Sunday, July 31, 2011

What is life really about?

I ask myself this question everyday. I think about all the things that have gotten me to this point in my life. What ar you supposed to do when everything in your life feels like its wasting away. Sometimes I just want to break down and cry. My family is separated throughout the country, one of my children live with me and the other is held from me in another state.

I always thought that I had it all figured out, that had some plan that was going to save everything I lost in my youth. I guess the truth is, everything is in the lords hands. Sometimes I don't know what the hell im doing.

Am I making the right decision? How do I know it's the right decision? Am I failing at what the lord has planned for me? Am I a good father? Brother? Son?

I used to think life was about retiring and making money, but that only happens in dreams.

My whole life I watched my family and close friends suffer, and all I really wanted was to bring everybody together again. When you grow up though, you realize that life is a hell of a lot harder for adults then you think.

I don't why I am writing. I guess I just have shit load of stuff to get off my chest. I prayed today that the lord would give me a sign as to what it is he wanted me to do. I talked to a counselor the other day about PTSD and he told me some stuff that really made sense.

He said, "I can't tell you how many combat veterans from the vietnam war spent almost their whole life pist off at the world because they couldn't leave the war behind them. If you want to get better, you have to know the bad stuff is in the past, and you have start fixing the things that are wrong with you." For once a psychiatrist who got to me..... I just sat there thinking.

I'm so tired of war. War on TV, war on the radio, war with friends, war with family, war with significant others, war with myself. When does the fighting end? When does the pain end?

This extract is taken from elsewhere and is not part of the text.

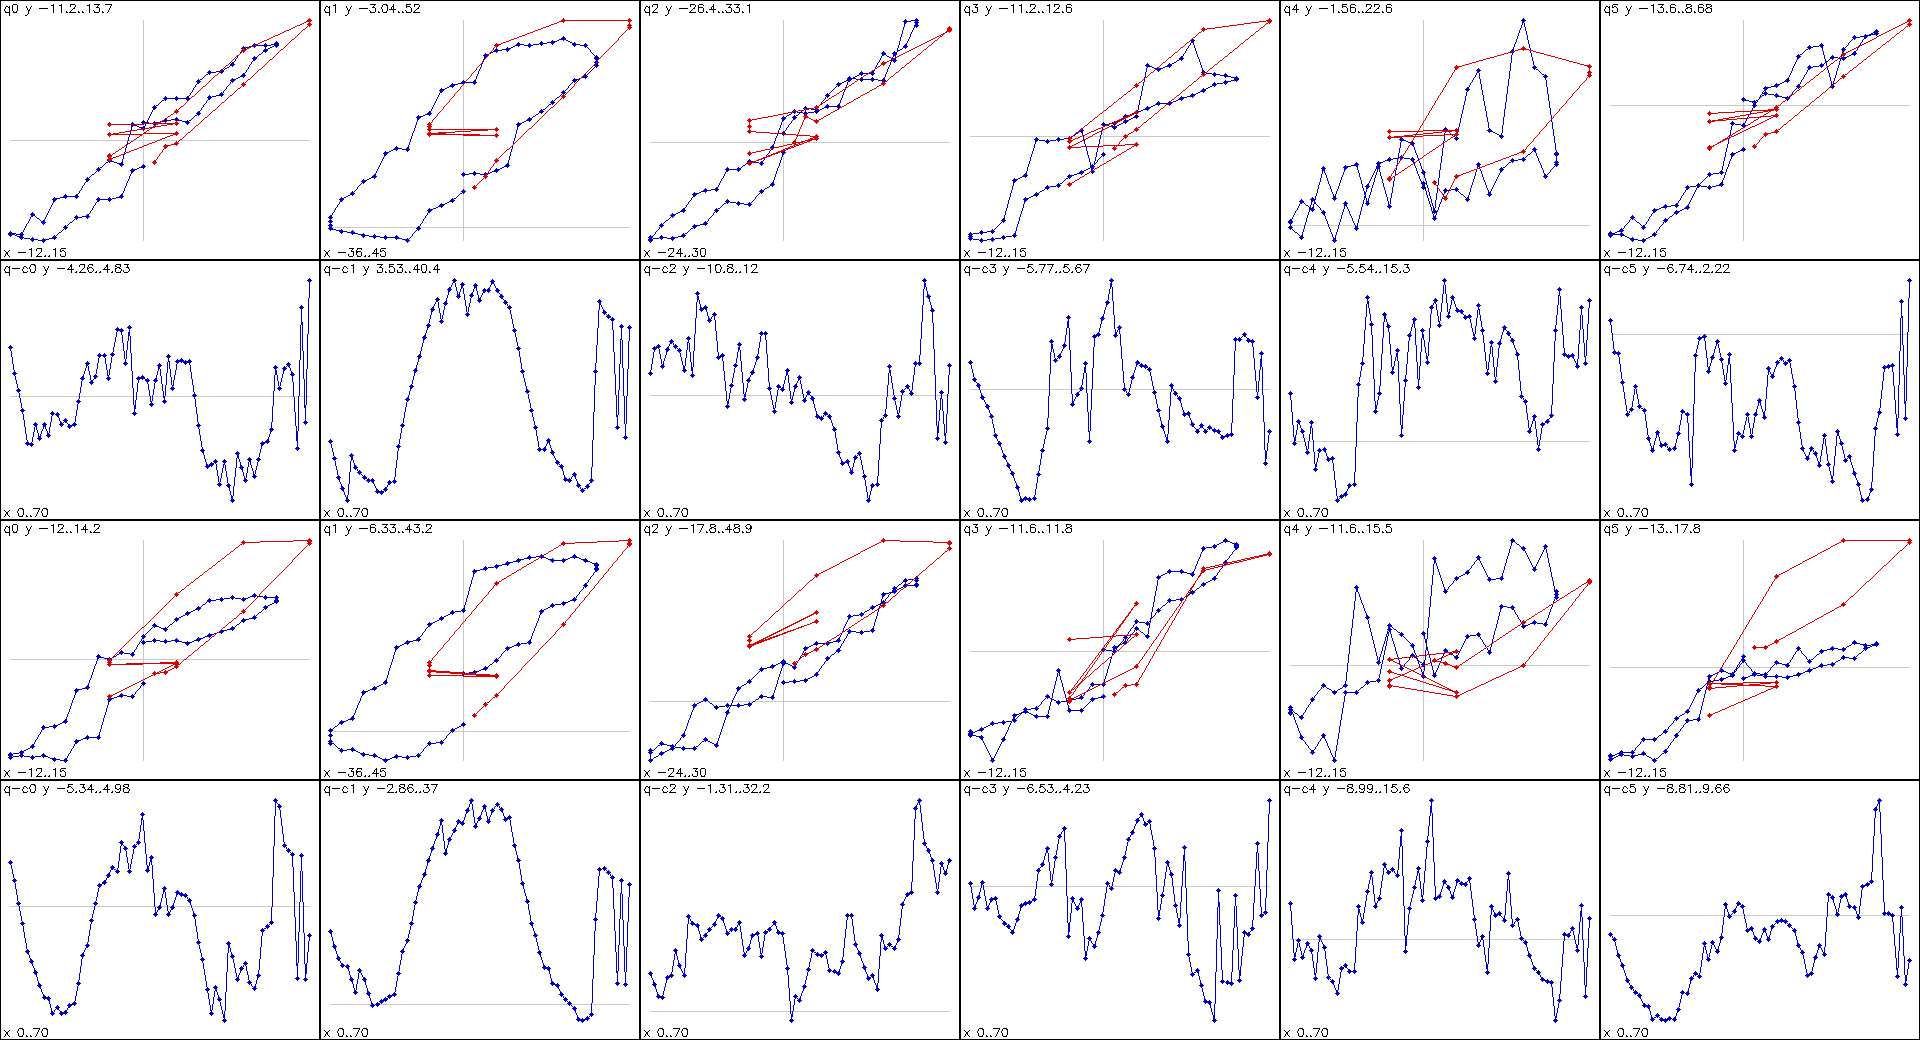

So many times I considered eating a bullet from my .45 pistol. The pain would be gone. Iraq would be gone. The memories of innocent people dead, would be gone. The only thing that keeps me going is falling to my knees and crying out to the lord to save me. I don't know how I make it everyday, but I do. I hope everybody out there never has to experience any sort of pain. It's a nice dream I just wish I could take everyones pain in the world and bear it on my shoulders.

Thursday, July 7, 2011

Technology


Some people think that without technology life wouldn’t be as pleasurable as it because we would lack the comfort that we have become accustomed too and have built up in our mind to resemble happiness, but what does comfort and happiness really mean to you? Is comfort and happiness being able to go the grocery store to pick up your food instead of growing and tilling your own land with close relatives and friends? Does quality of life only apply to the length of life that you live as opposed to the amount of joyful memories you created? I would say that technology has become more about quantity, and the extension of time that you have on this earth does not necessarily mean it will be any more pleasurable. Just ask the people suffering from cancer that will eventually die in the hospital, or the many people hooked up to respirators.  

My personal thoughts are that technology has only extended time, but eventually we will still die and when we do, we will be further away from God and faith than any other civilizations to have lived on this planet. The few of us who do experience God are the ones who get the small moments that no technology can recreate, which are life and death.

Before technological advances in medicine many individuals died in their 40’s some in their early 50’s, but these individuals also knew what it meant to be in at the mercy of God to provide them with things like good harvest from plentiful rain. Now because of technology, we play God and create our own rain. If you don’t believe it research cloud seeding and silver iodide.

I know I didn’t create the seed that turns into a huge tree, or the egg that hatches into an animal. I also didn’t create planets, stars, or the endless galaxies in space, but maybe I am the only one who thinks that quality is measured by the extent of emotions and experiences you have been exposed to.

Don’t get me wrong, I do like the some of the comforts that we have like refrigerators and air-conditioning, but I would trade all of it to reverse the amount of destruction technology has also done to our  family connections, spirit, and to the deaths humanity has experienced from things like the atom bomb and genetically engineered sicknesses.

What do I believe technology is and represents? Technology is the separation of humans from the purpose of their existence into meaningless creature comforts that create jealousy, envy, arrogance, boastfulness and greed.